Belrise Industries

IPO Size: Rs. 2,150 cr, Entirely Fresh issue
- For debt repayment of Rs.1,618 cr, of Rs. 2,600 cr gross debt
Price band: Rs. 85-90 per share
M cap: Rs. 8,009 cr, implying 27% dilution
IPO Date: Wed 21st May to Fri 23rd May 2025, Listing Wed 28th May 2025
Grey Market Premium (GMP): We are strongly against ‘grey market premium’ as it is an unofficial figure, against SEBI guidelines.
Aurangabad-based Auto Component Maker
Belrise Industries manufactures metal chassis systems (top-selling product), polymer components, suspension systems, body-in-white components and exhaust systems, with sheet metal, accounting for 70% of Rs. 8,000 cr annual revenue. It has 17 plants across India’s auto belt, deriving ~75% revenue from India. Catering to two-wheelers (2/3rd revenue share), three-wheelers, four-wheelers and commercial vehicles, Bajaj Auto, Honda Motorcycle, Hero Moto, Jaguar Land Rover, Royal Enfield are key customers.
Recent Acquisition
In Mar 2025, Belrise acquired H-One India from its Japan’s parent, for a reported Rs. 380 cr consideration, which manufactures high-tensile steel fabrication for passenger vehicles at 2 plants in North India. H-One’s FY24 revenue was at Rs. 336 cr, but margin is learnt to be lower than Belrise, besides a patchy track record of profits.
Debt Repayment
On a net worth of Rs. 2,587 cr as of 31.12.24, net debt of Rs.2,523 cr implied a debt equity ratio of 0.98:1. Post IPO, debt equity ratio will be comfortable at 0.2:1, in addition to saving interest costs.
Margins Under Pressure
FY24 revenue rose 14% YoY to Rs. 7,484 cr but EBITDA excluding other income rose only 6% YoY, to Rs. 924 cr. PAT actually declined 1% YoY to Rs.311 cr, translating into an EPS of 4.8.

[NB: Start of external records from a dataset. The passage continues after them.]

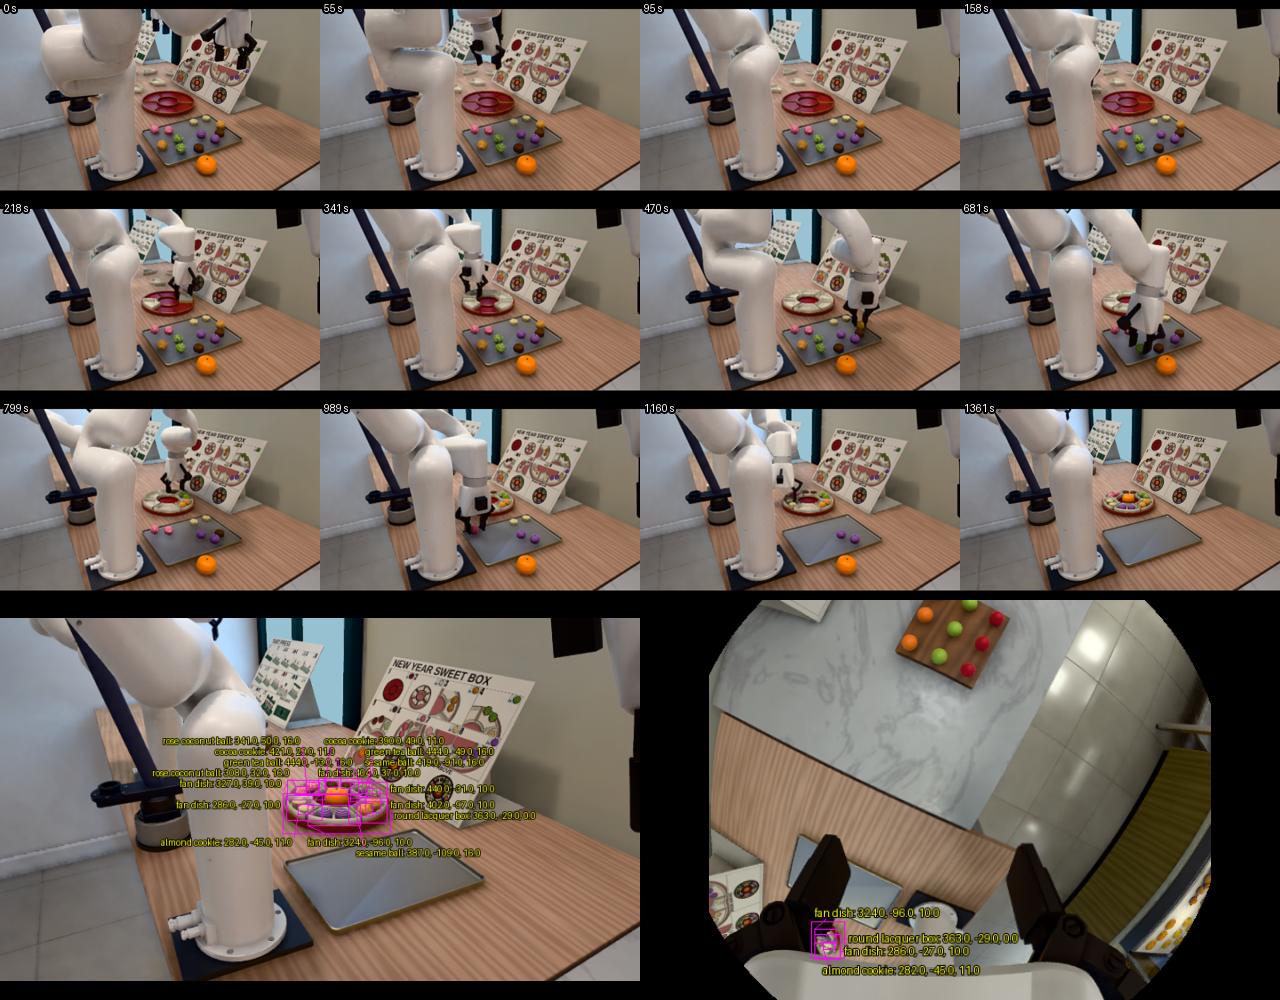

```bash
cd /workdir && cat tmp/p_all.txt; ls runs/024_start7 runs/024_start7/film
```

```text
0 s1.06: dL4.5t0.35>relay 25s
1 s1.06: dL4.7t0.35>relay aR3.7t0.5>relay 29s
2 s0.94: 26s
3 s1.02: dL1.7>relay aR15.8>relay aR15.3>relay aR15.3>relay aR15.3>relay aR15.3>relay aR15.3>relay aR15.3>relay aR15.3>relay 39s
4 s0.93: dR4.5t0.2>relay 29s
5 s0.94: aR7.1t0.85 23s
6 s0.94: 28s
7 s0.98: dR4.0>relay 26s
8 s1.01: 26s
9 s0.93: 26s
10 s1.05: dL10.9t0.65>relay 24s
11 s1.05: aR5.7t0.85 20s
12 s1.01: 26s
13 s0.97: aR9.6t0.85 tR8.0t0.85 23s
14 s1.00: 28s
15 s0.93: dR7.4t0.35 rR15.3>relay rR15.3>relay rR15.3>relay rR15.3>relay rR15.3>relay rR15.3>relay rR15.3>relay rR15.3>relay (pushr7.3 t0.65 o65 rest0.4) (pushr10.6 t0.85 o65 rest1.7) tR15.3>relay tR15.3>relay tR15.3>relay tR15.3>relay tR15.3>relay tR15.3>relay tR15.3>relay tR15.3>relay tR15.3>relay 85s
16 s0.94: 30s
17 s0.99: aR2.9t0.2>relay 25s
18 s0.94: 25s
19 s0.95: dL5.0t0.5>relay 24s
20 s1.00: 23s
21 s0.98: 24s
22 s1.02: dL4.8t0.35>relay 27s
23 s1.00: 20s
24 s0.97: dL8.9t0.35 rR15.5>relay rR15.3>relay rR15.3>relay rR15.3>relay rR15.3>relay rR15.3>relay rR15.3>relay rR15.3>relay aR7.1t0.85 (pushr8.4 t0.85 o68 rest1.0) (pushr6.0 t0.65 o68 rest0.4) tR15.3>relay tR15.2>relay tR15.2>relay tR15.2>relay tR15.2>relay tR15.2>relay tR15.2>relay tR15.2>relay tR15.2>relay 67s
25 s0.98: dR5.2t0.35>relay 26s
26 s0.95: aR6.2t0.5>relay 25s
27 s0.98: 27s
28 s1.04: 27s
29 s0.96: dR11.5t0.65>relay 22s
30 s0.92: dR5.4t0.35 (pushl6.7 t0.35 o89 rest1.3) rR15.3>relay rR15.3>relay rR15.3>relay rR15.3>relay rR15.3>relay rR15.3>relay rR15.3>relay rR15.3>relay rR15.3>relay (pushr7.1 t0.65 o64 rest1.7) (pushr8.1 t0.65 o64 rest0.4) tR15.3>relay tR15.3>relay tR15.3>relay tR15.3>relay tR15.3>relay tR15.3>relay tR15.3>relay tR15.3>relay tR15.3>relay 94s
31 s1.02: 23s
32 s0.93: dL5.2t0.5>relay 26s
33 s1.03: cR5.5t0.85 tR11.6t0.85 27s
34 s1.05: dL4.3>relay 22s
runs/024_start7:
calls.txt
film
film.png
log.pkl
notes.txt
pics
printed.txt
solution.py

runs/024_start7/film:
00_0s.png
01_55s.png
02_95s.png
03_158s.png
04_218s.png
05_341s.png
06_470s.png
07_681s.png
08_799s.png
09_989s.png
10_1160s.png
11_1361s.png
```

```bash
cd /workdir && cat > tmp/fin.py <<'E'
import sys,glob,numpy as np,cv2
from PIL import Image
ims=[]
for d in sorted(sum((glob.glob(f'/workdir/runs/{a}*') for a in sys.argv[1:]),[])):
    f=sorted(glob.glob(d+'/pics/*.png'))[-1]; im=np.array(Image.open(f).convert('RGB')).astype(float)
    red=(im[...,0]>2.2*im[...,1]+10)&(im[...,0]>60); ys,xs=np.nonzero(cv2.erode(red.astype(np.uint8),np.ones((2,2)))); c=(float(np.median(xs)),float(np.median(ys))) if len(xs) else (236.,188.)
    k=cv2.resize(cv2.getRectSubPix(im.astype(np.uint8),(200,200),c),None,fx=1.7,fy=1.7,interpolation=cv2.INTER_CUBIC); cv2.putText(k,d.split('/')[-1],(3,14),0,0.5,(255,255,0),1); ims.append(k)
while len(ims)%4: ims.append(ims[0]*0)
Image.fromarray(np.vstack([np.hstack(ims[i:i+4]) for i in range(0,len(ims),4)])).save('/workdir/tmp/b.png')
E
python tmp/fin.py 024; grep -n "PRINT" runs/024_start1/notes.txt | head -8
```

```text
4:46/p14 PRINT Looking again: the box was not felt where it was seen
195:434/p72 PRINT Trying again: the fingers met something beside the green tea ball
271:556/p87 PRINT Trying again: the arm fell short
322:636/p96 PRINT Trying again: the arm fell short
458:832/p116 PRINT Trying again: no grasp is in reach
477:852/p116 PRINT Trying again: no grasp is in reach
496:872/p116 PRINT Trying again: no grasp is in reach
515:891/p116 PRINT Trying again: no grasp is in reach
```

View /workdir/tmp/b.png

9MFY25 witnessed growth slowdown and margin contraction, with revenue flat YoY at Rs. 6,013 cr and EBITDA down marginally to Rs. 796 cr and PAT dropped 17% YoY to Rs.245 cr. EBITDA margin excluding other income fell from 13.3% in FY23 to 12.4% in 9MFY25.
Inline Pricing
Lower interest outgo leads to an estimated FY26E EPS of about Rs. 5.8, against Rs. 3.8 EPS for 9MFY25. This implies a PE multiple of 15.5x on FY26E basis, which is in-line for margin compression, 5% expected net margin and 13% RoE. While 2W industry outlook is positive on rural demand revival and normal monsoon forecast, sector cyclicity and few company risks remain:
- Related party transactions account for 25-30% of sales and expenses
- 20% revenue comprises pure-ICE components, like exhaust, which is concerning given high electric penetration, especially in 2W and 3W segment.
Thus, the IPO is priced as per company’s mediocre financials and market positioning.